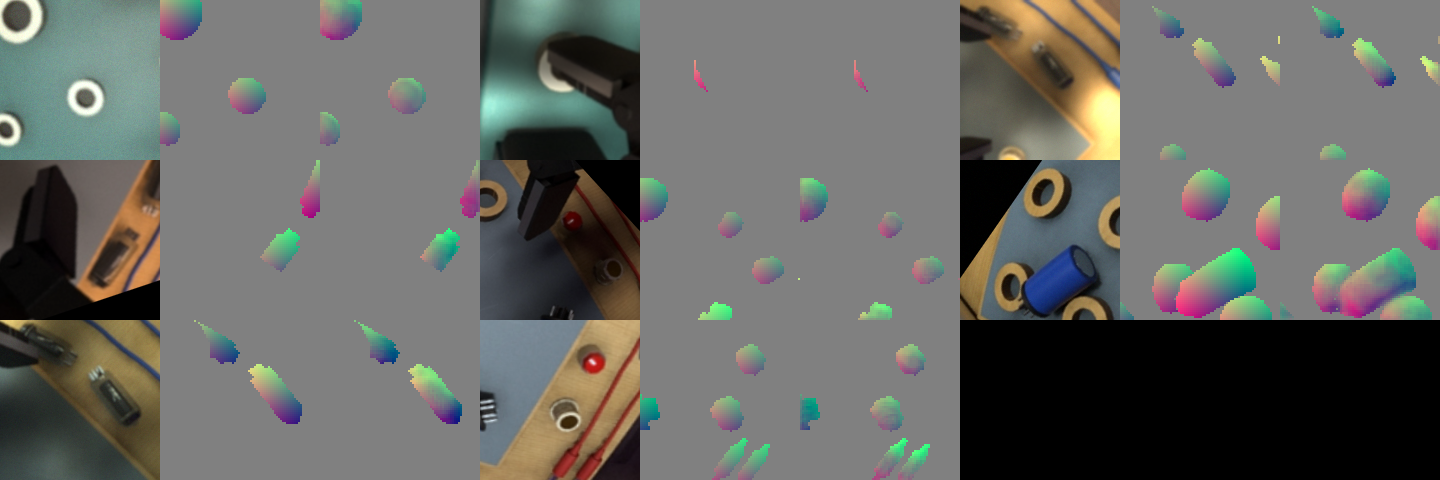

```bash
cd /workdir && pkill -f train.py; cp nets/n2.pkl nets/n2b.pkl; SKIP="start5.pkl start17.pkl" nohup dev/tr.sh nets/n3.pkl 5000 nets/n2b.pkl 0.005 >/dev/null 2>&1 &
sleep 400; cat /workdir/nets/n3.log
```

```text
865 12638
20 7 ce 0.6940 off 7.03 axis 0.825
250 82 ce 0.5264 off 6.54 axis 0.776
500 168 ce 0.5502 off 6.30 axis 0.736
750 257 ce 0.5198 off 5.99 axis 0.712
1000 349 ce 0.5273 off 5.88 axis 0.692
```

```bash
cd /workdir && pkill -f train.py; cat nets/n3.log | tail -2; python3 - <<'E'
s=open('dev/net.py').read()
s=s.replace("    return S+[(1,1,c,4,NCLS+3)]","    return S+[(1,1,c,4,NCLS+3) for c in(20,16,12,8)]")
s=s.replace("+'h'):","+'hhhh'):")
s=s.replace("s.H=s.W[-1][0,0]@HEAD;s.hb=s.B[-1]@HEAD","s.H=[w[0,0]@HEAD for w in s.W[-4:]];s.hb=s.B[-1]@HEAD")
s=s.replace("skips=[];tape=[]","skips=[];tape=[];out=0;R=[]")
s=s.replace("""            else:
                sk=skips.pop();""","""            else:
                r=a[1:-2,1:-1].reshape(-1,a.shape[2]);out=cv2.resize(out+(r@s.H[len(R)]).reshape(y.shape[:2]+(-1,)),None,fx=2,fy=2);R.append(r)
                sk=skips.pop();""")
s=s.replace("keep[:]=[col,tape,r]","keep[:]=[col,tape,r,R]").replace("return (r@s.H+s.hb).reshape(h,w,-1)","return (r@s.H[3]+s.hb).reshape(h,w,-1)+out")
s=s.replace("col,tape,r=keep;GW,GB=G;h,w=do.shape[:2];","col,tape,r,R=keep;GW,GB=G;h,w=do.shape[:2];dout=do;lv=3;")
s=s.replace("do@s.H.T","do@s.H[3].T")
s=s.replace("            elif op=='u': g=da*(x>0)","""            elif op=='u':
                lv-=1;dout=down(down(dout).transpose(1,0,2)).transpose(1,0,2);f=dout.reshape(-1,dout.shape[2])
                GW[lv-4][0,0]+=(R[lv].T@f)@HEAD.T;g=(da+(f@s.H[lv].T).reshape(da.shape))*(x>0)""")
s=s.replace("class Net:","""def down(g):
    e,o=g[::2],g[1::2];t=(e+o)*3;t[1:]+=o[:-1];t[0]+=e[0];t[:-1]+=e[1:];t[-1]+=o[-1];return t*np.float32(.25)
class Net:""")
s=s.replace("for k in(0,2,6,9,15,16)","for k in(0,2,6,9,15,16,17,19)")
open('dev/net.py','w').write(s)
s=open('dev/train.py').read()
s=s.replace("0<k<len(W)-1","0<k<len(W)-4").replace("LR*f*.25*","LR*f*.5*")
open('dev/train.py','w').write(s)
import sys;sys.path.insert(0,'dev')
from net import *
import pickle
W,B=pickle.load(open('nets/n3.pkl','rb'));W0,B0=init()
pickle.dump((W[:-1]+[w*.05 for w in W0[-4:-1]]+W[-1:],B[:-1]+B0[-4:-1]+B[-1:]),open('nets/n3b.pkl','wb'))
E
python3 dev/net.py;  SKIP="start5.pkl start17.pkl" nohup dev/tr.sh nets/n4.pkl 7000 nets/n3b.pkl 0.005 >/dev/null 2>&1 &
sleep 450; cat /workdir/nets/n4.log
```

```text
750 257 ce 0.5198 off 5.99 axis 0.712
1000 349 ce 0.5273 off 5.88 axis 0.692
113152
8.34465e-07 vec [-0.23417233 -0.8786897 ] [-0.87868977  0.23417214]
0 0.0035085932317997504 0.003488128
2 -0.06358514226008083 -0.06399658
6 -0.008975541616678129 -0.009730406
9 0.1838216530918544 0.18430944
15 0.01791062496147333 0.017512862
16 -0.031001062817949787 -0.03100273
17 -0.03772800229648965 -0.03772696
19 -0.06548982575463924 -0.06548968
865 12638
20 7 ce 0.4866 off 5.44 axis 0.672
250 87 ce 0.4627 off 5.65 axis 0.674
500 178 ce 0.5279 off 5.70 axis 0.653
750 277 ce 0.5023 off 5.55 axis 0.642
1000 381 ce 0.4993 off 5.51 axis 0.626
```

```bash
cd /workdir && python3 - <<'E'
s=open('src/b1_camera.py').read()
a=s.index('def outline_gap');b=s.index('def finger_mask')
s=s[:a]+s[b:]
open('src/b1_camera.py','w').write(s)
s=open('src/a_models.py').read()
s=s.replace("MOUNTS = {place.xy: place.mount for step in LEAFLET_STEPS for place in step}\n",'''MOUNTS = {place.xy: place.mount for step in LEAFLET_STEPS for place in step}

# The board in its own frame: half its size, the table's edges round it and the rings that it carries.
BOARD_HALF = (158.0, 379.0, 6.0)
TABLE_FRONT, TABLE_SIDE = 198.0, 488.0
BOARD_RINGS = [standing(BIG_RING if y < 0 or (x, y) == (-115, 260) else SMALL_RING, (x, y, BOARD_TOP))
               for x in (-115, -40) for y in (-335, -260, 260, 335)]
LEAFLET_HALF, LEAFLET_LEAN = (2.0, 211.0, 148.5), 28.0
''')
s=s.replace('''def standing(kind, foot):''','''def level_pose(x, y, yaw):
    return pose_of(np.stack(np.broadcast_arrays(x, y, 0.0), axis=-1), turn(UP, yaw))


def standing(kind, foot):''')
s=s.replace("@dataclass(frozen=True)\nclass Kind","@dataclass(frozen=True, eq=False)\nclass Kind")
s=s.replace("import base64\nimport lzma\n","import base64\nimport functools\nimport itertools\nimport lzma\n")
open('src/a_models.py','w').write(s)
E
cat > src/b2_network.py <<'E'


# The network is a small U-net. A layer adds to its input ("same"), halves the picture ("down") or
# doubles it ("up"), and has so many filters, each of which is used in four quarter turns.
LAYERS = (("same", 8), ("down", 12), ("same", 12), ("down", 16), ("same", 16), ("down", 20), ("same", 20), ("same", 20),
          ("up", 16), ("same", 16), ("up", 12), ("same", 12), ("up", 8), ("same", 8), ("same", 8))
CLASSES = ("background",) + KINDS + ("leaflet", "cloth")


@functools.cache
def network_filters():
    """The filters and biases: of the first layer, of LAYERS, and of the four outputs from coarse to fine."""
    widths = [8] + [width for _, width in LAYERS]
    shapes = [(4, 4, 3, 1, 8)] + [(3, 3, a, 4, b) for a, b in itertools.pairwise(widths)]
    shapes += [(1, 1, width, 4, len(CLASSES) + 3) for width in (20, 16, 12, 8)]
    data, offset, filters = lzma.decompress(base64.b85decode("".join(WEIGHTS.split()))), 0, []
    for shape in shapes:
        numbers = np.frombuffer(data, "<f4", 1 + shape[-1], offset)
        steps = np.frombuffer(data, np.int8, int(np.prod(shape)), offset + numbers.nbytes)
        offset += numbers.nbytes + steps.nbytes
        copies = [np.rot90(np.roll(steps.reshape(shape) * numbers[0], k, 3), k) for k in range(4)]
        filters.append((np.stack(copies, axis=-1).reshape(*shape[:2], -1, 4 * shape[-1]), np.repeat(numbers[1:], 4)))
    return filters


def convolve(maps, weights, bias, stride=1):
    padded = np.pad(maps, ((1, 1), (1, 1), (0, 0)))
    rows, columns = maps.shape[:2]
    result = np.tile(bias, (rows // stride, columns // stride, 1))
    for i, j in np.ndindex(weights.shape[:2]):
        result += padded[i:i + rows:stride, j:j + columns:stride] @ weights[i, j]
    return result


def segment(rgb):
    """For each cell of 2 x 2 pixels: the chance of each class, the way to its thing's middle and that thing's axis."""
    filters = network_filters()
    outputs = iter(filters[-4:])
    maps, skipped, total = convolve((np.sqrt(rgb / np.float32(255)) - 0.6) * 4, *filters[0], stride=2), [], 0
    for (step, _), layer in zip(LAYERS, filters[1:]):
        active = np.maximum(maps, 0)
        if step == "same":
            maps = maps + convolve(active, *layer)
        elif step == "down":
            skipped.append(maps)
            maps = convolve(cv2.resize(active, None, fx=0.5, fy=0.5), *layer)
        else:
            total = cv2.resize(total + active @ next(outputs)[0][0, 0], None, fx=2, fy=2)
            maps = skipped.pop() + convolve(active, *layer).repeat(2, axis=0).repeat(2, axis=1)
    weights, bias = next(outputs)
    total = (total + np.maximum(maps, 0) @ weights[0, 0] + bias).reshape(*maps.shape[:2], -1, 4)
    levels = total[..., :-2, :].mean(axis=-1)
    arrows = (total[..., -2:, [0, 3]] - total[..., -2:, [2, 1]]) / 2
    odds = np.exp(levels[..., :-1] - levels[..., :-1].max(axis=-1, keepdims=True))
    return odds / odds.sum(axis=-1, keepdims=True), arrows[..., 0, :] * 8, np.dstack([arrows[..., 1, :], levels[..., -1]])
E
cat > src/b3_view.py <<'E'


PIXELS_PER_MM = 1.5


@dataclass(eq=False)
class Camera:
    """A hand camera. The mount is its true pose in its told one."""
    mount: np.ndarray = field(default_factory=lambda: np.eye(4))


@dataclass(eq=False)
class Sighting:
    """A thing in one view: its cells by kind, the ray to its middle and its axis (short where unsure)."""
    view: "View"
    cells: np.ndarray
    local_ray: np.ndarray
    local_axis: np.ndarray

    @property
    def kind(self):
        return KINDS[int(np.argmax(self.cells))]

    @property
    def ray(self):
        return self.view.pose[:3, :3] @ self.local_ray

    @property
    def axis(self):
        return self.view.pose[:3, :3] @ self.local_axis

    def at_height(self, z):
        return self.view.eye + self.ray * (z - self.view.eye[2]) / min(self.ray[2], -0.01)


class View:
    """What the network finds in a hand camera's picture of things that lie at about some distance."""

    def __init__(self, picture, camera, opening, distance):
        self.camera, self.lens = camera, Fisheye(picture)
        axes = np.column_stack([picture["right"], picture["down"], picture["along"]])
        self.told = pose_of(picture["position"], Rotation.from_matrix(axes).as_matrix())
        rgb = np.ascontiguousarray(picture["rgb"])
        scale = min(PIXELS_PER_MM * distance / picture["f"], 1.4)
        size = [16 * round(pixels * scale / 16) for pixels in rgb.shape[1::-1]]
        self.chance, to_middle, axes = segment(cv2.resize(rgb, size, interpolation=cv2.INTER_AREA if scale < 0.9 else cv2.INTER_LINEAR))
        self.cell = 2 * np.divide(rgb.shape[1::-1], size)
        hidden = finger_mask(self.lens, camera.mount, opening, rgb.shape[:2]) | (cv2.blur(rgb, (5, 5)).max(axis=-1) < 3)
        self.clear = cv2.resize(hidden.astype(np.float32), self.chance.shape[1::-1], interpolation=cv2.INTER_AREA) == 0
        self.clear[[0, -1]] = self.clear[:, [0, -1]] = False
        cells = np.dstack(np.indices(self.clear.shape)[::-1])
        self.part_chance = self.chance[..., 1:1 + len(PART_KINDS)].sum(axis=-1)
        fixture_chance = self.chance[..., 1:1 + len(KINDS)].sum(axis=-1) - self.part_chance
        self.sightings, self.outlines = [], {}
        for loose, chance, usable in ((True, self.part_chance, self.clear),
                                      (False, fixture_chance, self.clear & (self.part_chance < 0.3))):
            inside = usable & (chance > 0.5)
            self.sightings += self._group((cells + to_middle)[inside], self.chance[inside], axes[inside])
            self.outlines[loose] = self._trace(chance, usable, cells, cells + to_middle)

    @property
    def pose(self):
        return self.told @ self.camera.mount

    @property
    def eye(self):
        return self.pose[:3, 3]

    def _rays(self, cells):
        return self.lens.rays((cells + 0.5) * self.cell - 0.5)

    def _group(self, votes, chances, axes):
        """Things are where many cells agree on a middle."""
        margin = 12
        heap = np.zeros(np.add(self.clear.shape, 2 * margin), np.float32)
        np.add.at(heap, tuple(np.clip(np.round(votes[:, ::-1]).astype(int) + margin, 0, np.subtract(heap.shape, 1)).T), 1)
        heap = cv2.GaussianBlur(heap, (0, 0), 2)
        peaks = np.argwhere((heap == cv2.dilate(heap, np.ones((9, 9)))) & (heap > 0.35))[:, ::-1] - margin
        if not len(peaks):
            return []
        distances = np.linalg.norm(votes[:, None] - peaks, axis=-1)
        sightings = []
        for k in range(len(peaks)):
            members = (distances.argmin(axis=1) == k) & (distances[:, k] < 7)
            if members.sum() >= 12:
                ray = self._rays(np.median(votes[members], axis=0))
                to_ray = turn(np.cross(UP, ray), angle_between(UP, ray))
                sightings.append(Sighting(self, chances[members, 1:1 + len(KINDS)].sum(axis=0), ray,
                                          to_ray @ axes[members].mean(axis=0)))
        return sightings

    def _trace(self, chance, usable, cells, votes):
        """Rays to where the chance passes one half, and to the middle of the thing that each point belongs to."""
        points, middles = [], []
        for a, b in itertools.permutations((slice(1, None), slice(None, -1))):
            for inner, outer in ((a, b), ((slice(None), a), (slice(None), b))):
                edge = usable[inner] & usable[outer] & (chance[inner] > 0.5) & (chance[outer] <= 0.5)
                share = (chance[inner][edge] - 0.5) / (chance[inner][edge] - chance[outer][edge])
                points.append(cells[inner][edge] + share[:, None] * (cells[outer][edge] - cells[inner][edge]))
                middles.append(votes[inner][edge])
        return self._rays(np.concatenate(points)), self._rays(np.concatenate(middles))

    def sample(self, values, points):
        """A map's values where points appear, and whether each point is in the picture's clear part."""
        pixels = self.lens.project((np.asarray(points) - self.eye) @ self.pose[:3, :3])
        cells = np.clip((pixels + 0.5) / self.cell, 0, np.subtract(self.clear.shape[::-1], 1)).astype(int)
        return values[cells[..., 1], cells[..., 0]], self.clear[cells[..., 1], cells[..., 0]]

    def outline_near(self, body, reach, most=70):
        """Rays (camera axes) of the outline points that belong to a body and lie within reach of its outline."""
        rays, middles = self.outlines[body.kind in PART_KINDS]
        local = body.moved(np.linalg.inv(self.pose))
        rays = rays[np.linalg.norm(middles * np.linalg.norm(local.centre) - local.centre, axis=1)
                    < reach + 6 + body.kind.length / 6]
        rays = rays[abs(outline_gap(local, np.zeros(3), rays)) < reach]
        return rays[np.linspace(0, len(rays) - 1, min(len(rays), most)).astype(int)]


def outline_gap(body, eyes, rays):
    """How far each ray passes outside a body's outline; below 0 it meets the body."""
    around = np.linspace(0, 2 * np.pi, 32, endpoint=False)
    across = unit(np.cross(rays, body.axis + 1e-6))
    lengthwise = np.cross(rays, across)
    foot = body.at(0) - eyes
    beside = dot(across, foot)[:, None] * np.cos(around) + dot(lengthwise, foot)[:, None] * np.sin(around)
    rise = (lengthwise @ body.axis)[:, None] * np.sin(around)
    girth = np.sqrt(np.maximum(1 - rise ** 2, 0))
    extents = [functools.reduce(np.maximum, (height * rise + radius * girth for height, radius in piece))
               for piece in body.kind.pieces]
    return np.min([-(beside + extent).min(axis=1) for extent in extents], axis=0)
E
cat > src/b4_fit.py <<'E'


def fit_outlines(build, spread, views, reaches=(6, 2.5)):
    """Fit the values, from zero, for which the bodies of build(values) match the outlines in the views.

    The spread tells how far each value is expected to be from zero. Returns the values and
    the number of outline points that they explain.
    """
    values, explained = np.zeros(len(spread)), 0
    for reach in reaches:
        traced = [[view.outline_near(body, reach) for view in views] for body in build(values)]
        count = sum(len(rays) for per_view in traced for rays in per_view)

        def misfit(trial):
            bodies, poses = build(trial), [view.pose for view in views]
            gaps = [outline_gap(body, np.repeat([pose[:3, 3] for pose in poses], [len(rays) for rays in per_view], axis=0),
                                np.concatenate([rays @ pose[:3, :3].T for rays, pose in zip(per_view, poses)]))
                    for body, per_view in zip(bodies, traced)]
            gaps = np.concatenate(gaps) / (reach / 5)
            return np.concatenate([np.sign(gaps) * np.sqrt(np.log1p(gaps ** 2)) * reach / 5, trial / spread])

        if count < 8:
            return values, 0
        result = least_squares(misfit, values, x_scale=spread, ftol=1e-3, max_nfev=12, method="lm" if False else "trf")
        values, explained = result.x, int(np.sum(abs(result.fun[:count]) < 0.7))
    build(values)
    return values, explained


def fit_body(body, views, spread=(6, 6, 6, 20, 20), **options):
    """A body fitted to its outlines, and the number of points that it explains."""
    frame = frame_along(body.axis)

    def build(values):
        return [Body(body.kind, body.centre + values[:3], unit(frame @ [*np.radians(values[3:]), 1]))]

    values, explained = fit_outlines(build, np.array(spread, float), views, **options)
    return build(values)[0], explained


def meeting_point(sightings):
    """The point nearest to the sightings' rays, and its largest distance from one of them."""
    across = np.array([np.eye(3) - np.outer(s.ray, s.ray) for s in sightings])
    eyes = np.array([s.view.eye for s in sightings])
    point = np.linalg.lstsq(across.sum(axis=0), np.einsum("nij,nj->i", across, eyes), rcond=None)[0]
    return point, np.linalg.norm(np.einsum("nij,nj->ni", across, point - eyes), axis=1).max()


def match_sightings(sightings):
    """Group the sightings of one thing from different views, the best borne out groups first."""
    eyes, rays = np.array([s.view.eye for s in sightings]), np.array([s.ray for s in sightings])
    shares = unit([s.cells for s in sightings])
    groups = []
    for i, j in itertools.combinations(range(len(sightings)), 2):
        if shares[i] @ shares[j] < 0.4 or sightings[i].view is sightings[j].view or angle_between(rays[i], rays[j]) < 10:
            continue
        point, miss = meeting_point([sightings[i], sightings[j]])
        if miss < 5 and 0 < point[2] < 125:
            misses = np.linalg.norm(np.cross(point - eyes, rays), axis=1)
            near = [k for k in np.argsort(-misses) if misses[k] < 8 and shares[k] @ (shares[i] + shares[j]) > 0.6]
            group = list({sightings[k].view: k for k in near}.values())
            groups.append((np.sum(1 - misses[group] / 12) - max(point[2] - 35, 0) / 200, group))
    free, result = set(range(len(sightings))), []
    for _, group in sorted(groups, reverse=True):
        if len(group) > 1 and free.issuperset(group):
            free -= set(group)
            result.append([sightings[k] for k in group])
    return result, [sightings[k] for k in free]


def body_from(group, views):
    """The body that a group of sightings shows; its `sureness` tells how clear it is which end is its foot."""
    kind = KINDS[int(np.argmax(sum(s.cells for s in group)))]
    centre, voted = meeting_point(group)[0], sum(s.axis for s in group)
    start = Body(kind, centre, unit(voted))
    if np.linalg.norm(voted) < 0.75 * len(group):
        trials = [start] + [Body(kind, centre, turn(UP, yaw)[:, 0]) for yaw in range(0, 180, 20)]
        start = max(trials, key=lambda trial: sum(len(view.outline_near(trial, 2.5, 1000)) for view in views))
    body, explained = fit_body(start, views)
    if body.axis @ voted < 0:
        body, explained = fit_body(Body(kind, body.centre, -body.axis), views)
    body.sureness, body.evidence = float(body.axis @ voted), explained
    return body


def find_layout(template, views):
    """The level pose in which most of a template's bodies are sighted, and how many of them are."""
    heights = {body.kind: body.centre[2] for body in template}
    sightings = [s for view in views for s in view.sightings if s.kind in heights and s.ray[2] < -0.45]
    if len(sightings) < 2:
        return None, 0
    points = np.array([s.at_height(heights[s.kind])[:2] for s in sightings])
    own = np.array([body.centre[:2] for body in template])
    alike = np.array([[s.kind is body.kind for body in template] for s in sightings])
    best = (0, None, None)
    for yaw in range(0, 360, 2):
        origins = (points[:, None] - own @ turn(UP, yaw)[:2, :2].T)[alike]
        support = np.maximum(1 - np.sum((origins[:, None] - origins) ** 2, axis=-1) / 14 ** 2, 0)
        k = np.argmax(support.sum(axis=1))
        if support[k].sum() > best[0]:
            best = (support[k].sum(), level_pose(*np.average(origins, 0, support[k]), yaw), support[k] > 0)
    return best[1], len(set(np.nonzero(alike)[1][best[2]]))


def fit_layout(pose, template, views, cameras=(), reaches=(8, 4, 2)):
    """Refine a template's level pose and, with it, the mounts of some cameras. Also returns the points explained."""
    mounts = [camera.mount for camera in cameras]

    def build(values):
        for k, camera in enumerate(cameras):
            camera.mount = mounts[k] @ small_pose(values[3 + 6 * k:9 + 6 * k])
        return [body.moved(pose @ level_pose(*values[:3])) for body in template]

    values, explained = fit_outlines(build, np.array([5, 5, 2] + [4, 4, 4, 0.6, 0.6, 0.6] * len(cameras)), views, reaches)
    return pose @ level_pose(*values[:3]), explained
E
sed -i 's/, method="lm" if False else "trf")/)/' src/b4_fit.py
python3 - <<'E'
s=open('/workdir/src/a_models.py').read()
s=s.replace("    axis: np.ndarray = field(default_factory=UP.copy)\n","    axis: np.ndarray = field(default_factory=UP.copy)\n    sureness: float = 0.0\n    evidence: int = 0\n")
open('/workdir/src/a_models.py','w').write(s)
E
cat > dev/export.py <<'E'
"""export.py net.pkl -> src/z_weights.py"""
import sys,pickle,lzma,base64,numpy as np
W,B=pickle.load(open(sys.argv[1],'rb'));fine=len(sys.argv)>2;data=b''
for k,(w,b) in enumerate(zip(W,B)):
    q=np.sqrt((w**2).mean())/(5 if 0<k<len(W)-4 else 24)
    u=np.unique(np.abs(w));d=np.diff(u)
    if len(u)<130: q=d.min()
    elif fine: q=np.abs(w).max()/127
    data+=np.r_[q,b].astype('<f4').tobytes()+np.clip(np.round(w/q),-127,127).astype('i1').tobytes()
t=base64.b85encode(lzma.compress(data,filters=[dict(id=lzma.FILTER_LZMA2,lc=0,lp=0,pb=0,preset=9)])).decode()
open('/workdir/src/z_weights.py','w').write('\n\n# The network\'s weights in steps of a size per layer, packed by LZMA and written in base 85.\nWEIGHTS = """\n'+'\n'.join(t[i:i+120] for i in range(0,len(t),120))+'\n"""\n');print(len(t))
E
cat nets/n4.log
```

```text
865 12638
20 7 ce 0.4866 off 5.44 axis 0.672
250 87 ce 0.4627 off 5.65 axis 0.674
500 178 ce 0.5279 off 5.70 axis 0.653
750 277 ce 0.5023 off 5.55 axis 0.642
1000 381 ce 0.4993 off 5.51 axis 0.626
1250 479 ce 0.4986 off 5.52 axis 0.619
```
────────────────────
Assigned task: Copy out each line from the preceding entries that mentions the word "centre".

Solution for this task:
        rays = rays[np.linalg.norm(middles * np.linalg.norm(local.centre) - local.centre, axis=1)
        return [Body(body.kind, body.centre + values[:3], unit(frame @ [*np.radians(values[3:]), 1]))]
    centre, voted = meeting_point(group)[0], sum(s.axis for s in group)
    start = Body(kind, centre, unit(voted))
        trials = [start] + [Body(kind, centre, turn(UP, yaw)[:, 0]) for yaw in range(0, 180, 20)]
        body, explained = fit_body(Body(kind, body.centre, -body.axis), views)
    heights = {body.kind: body.centre[2] for body in template}
    own = np.array([body.centre[:2] for body in template])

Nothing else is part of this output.